Satellites are basically falling towards the earth at all times. They have enough speed to just keep falling in orbit.

 

[ashtonjam]

I like to think about the centripetal force as not being a 'real' force. It's a more general umbrella term for forces that point towards the center of a circular path of motion. By this, I mean that lots of forces can be considered the centripetal force. For example, a swinging ball from a string going in circles has tension as the centripetal force. A roller coaster going through a loop has the normal force as its centripetal force.

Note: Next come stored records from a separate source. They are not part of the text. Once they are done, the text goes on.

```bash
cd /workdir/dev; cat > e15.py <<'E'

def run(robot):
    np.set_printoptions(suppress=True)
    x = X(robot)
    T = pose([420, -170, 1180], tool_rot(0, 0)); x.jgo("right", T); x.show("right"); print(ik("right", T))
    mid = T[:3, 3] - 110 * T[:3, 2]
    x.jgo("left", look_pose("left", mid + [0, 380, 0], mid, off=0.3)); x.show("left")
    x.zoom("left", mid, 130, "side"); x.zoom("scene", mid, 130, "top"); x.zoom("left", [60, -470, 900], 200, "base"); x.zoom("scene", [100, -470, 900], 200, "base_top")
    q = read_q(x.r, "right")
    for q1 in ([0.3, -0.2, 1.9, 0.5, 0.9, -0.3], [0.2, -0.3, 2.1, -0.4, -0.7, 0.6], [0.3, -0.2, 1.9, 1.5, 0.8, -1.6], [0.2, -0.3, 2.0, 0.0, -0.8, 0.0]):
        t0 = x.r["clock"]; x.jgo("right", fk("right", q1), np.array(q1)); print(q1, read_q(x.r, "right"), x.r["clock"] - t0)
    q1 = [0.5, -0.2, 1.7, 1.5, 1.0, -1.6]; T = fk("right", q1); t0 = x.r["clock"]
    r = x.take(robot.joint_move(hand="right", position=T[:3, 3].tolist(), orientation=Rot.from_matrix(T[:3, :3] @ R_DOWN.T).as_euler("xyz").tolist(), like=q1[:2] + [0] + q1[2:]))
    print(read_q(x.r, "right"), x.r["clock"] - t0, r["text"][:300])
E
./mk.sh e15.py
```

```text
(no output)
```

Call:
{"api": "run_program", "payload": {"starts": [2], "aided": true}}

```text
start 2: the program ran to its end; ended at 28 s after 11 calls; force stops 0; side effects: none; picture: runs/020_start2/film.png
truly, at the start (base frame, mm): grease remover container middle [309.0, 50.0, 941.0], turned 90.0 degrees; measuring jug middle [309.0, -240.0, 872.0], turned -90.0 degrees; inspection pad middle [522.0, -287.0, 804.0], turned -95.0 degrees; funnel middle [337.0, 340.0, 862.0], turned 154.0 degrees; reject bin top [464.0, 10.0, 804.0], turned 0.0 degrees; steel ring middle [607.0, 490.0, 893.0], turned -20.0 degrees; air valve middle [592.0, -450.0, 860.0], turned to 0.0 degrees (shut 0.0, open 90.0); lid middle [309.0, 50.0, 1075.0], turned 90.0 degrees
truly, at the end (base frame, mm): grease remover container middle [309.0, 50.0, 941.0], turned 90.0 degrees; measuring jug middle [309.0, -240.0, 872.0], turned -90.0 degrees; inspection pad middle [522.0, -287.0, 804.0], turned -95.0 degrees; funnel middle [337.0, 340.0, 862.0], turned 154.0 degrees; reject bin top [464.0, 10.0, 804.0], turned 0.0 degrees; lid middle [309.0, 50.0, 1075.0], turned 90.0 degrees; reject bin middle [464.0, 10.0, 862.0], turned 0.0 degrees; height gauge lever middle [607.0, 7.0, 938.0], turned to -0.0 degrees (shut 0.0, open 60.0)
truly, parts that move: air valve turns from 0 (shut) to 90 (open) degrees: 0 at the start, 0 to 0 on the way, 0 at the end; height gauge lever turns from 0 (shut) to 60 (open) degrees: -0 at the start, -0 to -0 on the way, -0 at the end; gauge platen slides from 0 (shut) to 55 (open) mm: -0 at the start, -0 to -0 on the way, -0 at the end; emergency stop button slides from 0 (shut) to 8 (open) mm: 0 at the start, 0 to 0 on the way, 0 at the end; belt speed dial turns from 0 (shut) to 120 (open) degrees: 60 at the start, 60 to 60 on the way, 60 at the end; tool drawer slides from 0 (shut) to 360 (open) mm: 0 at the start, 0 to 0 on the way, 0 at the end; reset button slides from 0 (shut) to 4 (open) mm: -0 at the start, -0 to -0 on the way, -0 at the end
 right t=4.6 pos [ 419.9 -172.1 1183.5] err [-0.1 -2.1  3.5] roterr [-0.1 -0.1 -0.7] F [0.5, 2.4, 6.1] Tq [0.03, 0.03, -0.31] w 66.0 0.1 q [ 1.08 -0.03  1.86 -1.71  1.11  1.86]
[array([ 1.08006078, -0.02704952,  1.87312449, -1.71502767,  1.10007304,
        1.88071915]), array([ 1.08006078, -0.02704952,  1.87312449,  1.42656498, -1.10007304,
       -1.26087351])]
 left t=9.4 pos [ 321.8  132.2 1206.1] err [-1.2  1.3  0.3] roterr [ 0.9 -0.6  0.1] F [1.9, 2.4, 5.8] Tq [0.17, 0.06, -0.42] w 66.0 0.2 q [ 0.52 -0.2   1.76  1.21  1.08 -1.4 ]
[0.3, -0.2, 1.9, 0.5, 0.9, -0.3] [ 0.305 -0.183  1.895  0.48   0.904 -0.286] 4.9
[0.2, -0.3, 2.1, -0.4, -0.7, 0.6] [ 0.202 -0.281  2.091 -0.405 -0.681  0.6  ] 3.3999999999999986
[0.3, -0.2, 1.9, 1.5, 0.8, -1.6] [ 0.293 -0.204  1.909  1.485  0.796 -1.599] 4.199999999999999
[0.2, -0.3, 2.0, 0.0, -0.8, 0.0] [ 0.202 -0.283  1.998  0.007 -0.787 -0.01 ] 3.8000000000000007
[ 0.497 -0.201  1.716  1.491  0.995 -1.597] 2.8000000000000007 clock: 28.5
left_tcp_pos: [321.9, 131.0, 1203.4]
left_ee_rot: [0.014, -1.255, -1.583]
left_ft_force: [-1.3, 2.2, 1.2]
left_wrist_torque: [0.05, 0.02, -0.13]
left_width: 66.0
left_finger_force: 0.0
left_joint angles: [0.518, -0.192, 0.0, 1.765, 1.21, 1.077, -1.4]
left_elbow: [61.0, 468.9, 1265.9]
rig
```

And in your case, a satellite only has one real force working on it: gravity. Since the gravitational force points towards the center of the circle no matter where the satellite is, it's considered the same as the centripetal force.

It's like saying GMm/r^2 = ma. That's a valid equation to write, since the net force on the satellite is the gravitational force. If you change the 'a' on the right to 'v^2/r', then the expression is still saying that the gravitational force is the net force, but you've modified it a tiny bit to include velocity and radius.

 

[phys2med]

http://en.m.wikipedia.org/wiki/File:Newton_Cannon.svg

Look at this picture to help conceptualize it. Give an object enough velocity and it can "outrun: thebforce of gravity pulling it down.

 

[mehc012]

I've solved a bunch of these problems, but never really thought about it.

To find the speed required for a satellite to remain in orbit, we simply set our Force of Gravity: GmM/r^2 term = mv^2/r

Force of Gravity = Centripetal Force.

So it seems like these two forces must equally oppose each other to prevent it from crashing down.

But The force of gravity wants to pull our satellite toward the core of the earth.
Our centripetal Force also points toward the core of the earth.

These are both pointed in the same direction! How does this work?

When you are solving for 'centripetal force' you are REALLY solving the question "what force is needed to provide enough inward acceleration to keep this object turning"? That force could be provided by tension (a string), friction (car tires in a turn), gravity (orbit) or 80 bajillion other things.

In order to maintain a stable orbit, you need to be travelling at exactly the right speed and altitude so that the inward pull of gravity exactly balances your tangential momentum...too fast/too high and you will shoot off into space; too slow/too low and you will eventually fall to Earth. So, yes...gravity and 'centripetal force' are both pointing the same direction. But that's because what you call 'centripetal force' is just a generic label for 'inward force allowing this circular motion to occur', while gravity is the more specific name of the centripetal force in this particular example.